Человека можно рассматривать либо цельно, либо никак. Созданная два столетия назад химера «экономического человека» не сменилась, но осложнилась в наши дни другой химерой – «человека физиологического». Со всем почтением к небесной механике надо сказать, что человеку в мировоззрениях этого рода отводится то же место, что камню или планете в астрономических расчетах: подразумевается, что в каждый данный миг на этого человека оказывает влияние только одна сила. Сначала это только удобное допущение, затем (это непременно происходит, поскольку речь идет о мировоззрениях) всякая нерешительность отбрасывается и человек – удобства ради – начинает действительно рассматриваться как находящийся под влиянием одной-единственной силы.

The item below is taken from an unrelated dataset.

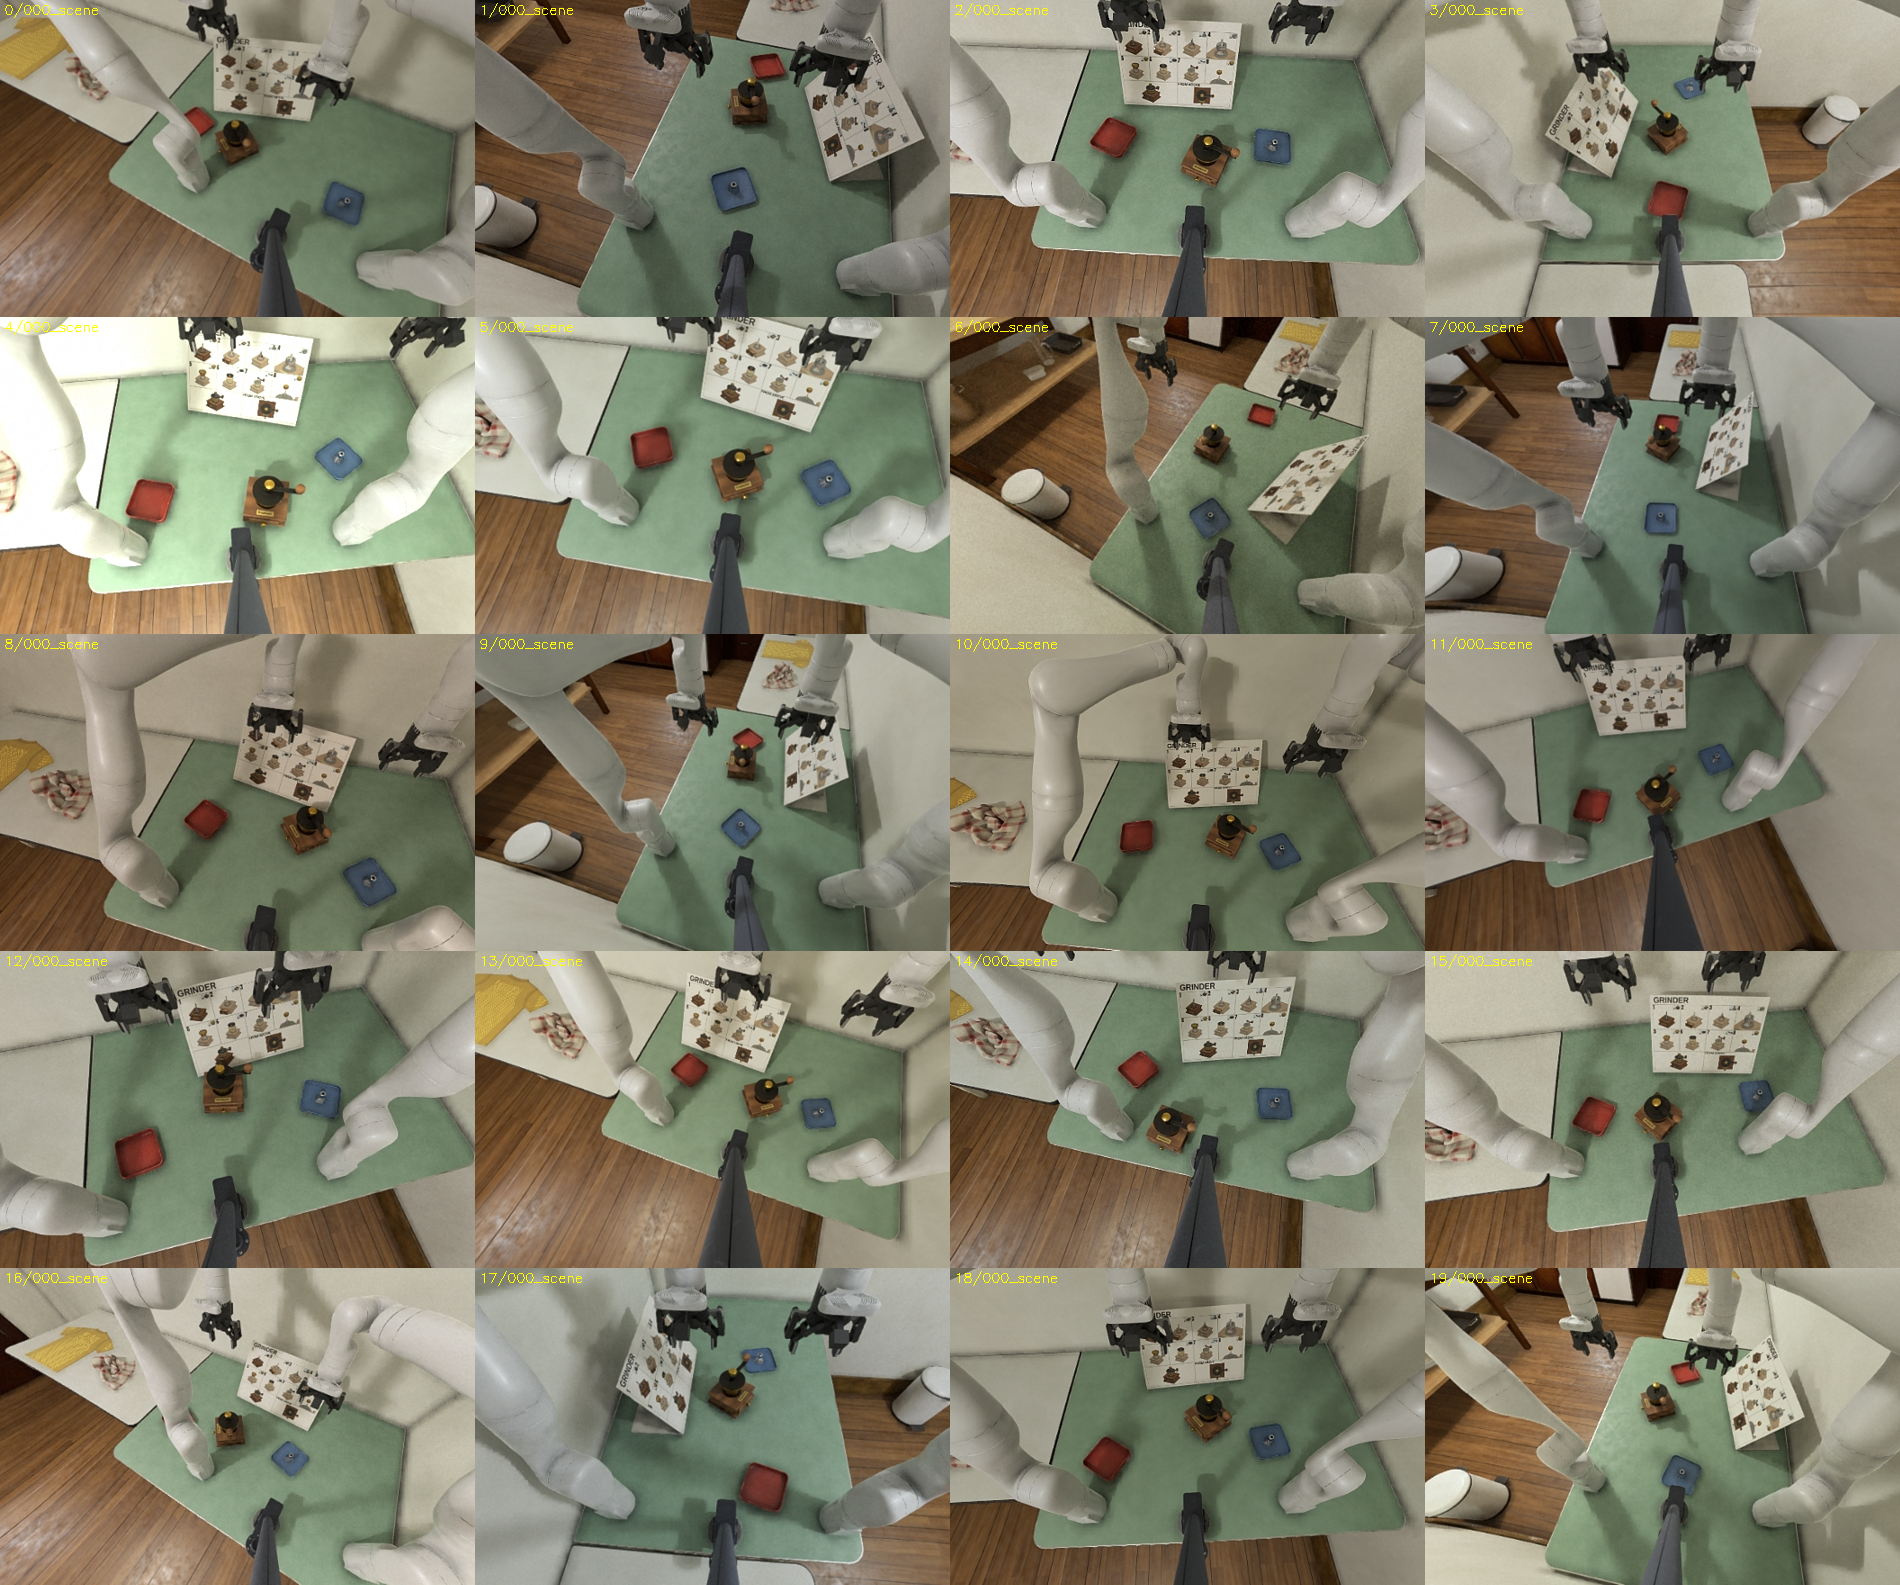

Применительно к небесным телам это еще допустимо, но в отношении человека приводит к заведомой лжи. Мир человеческий перекраивается произвольно, в зависимости от того, какую силу считает верховной тот или иной мыслитель. Для ныне господствующего взгляда такими силой является жажда обладать, направленная на материальные блага – деньги и удовольствия. Думаю, этим выражением охватывается как мудрость Маркса, так и мудрость Фрейда. Неудивительно, что итоги умственного развития на этой почве оказываются более чем скромными. Тогда как все высшие душевные движения, по своему существу, суть движения отдающего (и творчество, и любовь – радостная самоотдача), западный мир в качестве «господствующей силы» выбрал жажду брать, а не отдавать, и это оказалось решающим.